You are now ready to perform a ZFS on Root installation to this target machine.

Fire-up the Ansible Playbook

The most basic way to run the entire ZFS on Root process and limit to an individual host as specified:

ansible-playbook -i inventory.yml ./zfs_on_root.yml -l <remote_host_name>

After a few minutes, if all goes well you will have a reasonably decent standardized configuring to be a base system ready to be used and modified for any other specific role.

The zfs_on_root.yml is a simple yaml file used to call the role, which can look like this:

---
- name: ZFS on Root Ubuntu Installation
  hosts: zfs_on_root_install
  become: true
  gather_facts: true

  roles:
    - role: zfs_on_root

The first thing I do once this Playbook completes is apply the Customized Message of the Day Ansible Playbook for a login screen with a bit of bling.

Alternative Step by Step Installation

As an alternative to running the entire playbook at one time, it can be run sections at a time using the ansible tags as defined below. This method can be used to troubleshoot issues and replay steps if you have a way of rolling back previous failures. Failures can be rolled back either manually or via snapshots in Virtualbox or equivalent.

To run just one step via tags, all the Ansible Playbook examples can be used with the addition of including --tags:

ansible-playbook -i inventory ./zfs_on_root.yml --extra-vars='{disk_devices: [sda, sdb], host_name: testlinux}' -l <remote_host_name> --tags="install-zfs-packages"

Multiple tags can be combined to run several tasks:

--tags="create_pools, create_filesystems, create_datasets"

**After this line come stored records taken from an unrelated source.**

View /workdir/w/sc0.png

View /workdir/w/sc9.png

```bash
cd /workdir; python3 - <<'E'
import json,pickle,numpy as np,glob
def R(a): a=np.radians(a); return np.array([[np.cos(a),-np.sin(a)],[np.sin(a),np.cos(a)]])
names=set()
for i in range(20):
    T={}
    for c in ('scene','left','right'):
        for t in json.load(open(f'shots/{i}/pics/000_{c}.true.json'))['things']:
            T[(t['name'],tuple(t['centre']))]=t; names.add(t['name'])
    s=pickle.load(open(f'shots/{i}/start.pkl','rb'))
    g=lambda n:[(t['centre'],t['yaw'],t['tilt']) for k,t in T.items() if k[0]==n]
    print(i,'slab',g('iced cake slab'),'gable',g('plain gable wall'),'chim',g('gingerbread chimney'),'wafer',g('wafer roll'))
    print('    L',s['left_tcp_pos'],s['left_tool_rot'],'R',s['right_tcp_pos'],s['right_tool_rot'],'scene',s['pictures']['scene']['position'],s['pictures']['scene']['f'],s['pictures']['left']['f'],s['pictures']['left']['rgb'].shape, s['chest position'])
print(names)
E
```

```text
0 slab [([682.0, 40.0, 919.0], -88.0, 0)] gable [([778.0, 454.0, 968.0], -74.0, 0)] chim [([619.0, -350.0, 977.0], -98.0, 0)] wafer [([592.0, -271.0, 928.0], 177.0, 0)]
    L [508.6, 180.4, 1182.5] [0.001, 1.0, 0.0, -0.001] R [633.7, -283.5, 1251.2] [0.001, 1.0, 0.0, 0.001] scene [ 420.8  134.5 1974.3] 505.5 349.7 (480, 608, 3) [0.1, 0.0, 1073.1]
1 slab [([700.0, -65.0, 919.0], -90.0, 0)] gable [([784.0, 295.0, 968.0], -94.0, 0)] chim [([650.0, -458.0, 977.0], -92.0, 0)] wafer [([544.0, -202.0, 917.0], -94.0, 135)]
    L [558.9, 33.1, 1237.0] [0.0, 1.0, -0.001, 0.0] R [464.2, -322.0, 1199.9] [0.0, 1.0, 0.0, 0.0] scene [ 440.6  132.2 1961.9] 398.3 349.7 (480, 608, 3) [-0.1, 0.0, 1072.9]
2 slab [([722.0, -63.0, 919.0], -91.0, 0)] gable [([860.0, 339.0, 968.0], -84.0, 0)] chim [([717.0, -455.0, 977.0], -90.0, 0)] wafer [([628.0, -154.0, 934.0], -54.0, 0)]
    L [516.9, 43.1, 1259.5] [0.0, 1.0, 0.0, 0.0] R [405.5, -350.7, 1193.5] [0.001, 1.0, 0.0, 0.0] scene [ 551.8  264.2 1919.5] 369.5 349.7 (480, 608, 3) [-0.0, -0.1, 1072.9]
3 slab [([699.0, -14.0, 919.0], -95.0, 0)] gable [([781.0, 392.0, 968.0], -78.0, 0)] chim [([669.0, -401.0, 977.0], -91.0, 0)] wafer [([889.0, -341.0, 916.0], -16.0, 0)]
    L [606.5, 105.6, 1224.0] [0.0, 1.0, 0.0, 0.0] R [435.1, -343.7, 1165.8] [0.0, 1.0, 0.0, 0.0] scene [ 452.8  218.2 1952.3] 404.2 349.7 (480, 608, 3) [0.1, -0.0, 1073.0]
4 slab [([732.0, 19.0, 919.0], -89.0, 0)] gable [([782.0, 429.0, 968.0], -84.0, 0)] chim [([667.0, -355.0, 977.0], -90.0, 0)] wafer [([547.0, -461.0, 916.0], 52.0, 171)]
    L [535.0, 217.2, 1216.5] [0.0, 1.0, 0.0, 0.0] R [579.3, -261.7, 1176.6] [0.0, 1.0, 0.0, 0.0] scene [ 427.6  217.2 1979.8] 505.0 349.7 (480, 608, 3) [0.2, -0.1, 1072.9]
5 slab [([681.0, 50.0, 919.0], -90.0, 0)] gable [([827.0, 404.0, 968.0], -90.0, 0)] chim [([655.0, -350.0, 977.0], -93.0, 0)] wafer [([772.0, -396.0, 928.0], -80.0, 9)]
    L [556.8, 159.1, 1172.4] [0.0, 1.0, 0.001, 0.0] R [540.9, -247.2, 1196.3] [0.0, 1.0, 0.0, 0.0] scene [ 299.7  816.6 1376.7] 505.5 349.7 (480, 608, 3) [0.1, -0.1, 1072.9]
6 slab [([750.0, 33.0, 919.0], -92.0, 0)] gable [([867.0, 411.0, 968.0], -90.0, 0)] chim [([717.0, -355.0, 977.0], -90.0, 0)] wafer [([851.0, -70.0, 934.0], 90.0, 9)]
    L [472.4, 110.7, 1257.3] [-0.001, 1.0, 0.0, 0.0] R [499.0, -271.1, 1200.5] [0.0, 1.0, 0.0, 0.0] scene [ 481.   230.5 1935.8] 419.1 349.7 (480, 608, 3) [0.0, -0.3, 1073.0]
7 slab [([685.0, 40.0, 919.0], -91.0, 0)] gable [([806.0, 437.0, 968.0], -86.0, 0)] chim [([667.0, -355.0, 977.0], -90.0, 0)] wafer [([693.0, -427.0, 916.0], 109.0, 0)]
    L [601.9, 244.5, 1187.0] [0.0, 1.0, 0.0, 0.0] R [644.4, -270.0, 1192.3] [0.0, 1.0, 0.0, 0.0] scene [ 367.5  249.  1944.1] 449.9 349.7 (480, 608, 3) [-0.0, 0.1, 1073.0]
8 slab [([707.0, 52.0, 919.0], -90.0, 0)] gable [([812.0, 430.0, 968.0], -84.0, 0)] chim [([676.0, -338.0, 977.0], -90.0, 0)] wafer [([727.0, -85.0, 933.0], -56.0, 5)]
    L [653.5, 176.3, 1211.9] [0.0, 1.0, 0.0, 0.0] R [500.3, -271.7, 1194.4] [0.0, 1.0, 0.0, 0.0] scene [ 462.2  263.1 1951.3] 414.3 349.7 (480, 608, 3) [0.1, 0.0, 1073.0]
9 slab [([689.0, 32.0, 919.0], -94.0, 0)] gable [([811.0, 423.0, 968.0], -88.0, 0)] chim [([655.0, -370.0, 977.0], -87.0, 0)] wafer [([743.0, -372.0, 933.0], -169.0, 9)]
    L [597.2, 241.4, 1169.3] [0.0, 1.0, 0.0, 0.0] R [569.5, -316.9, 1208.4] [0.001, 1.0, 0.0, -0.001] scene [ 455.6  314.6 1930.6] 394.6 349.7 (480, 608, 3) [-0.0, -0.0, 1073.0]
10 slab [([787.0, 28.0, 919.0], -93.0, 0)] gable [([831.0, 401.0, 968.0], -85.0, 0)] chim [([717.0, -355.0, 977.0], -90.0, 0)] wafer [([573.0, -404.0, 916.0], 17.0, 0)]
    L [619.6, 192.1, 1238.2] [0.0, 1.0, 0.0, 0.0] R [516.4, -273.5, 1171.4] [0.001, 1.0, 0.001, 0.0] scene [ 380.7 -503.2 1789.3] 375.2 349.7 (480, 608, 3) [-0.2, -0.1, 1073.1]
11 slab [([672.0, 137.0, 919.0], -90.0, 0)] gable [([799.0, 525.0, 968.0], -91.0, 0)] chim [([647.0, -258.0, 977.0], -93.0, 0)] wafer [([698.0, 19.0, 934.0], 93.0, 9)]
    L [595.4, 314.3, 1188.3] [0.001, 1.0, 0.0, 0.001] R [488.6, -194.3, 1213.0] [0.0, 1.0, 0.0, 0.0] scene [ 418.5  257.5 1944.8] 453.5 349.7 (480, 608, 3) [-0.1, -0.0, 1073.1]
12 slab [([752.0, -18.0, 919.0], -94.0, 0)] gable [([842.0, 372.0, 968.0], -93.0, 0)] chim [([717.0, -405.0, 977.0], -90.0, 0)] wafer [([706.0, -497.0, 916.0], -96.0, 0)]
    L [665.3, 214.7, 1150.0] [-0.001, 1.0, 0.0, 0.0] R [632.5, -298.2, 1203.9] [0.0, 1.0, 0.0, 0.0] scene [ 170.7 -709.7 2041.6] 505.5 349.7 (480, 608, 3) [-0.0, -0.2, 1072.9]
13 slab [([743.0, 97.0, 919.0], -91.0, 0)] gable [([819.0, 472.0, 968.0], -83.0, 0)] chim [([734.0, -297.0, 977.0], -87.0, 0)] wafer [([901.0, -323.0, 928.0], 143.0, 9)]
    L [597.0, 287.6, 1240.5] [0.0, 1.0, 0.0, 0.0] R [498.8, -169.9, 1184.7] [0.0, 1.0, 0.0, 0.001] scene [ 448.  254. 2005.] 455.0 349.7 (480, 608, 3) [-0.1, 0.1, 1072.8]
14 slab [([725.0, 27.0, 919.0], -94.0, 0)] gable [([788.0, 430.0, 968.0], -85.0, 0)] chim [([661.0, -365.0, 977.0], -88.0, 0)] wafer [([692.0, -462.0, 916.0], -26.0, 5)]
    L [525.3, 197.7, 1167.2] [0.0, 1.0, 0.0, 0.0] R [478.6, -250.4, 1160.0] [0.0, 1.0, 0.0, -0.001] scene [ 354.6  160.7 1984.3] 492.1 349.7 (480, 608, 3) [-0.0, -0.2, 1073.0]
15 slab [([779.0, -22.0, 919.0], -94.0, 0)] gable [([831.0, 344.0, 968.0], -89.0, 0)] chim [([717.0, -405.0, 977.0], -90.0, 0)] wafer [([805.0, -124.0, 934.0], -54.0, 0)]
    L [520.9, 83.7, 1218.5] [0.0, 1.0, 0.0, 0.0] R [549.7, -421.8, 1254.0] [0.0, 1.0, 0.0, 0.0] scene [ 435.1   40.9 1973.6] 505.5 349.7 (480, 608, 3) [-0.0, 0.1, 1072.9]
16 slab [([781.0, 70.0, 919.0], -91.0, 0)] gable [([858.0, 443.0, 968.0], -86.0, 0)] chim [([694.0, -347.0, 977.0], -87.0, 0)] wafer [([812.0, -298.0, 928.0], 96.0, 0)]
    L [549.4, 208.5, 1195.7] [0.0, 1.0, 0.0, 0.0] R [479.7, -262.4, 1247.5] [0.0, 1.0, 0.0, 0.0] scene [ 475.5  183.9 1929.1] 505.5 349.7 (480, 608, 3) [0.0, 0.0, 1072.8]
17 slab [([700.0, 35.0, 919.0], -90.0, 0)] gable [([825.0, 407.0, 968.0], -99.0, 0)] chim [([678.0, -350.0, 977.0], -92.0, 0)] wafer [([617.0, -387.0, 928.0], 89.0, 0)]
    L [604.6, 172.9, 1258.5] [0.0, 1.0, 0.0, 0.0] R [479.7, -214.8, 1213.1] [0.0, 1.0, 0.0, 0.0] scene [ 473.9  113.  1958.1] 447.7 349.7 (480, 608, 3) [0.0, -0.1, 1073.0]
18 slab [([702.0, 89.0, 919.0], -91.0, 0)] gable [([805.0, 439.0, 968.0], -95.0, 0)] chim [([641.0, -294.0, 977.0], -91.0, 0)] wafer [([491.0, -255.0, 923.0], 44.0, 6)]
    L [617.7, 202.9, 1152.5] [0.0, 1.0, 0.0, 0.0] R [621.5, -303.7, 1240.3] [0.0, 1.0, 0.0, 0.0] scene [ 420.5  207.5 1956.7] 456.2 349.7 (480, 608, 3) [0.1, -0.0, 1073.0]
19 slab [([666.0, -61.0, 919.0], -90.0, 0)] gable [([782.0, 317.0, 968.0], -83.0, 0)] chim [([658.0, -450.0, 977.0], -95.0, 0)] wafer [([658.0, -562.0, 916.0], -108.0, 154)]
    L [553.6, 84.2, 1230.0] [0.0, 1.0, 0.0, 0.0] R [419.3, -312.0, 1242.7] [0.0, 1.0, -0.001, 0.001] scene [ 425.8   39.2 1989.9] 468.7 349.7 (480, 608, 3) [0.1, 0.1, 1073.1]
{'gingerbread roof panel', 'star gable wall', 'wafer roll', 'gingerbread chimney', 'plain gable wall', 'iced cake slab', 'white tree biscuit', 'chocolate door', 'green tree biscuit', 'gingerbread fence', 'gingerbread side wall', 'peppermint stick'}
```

This is the list and order of execution for all tags defined for this playbook:

    tags:
      - install-zfs-packages
      - clear_partition_tables_from_devices
      - create_partitions
      - create_pools
      - create_filesystems
      - create_datasets
      - config_system
      - install_zfs
      - config_boot_fs
      - install_dracut
      - install_refind
      - install_syslinux
      - install_zfsbootmenu
      - config_swap [not tested]
      - system_tweaks
      - first_boot_prep
      - fix_mount_order
      - unmount_chroot
      - reboot_remote
      - create_regular_users
      - copy_ssh_keys_notice
      - install_dropbear
      - final_setup
      - restart_remote_final

Helper tasks, basic sanity checks and mandatory tasks are already marked as always and will always be processed to setup the base ansible working environment reading configuration files, setting variables, etc... nothing special you need to do.

Grouping Tags

A reasonable way to build a system in stages using a group of tags instead of calling them individually:

--tags="install-zfs-packages, clear_partition_tables_from_devices, create_partitions, create_pools"
--tags="create_filesystems, create_datasets, config_system, install_zfs"
--tags="config_boot_fs, install_dracut, install_refind, install_syslinux"
--tags="install_zfsbootmenu, config_swap, system_tweaks, first_boot_prep"
--tags="fix_mount_order, unmount_chroot, reboot_remote"
--tags="create_regular_users, copy_ssh_keys_notice, install_dropbear, final_setup, restart_remote_final"

Skipping Tags

Specific tags can also be skipped. For example, if you do not wish to see the manual confirmation page each time; and would rather the playbook just execute directly. Then use:

--skip-tags="confirm_defaults"

Known Issues

More about Root Pool using Mirrored vdev Process

This topology is not available from Ubuntu installer and is not covered by the OpenZFS HowTo method.

Here is a brief overview with additional information.

Helper Scripts

Emergency chroot Recovery

If your system is unable to boot, then boot from the Ubuntu Live CD to create a chroot environment where you can decrypt and mount your ZFS pools, mount boot partitions and have an interactive shell to inspect, troubleshoot, apply updates, etc. You should be comfortable with Emergency chroot Recovery process.

Marking Swap Device as Failed

NOTE: mdadm is used to create mirrored or striped swap partitions. If you will be replacing a drive then you should mark the device as failed before removing it from the system. Failure to do so will likely result in no swap being available. Marking the device as failed before removal allows the swap device to function even if in a degraded state.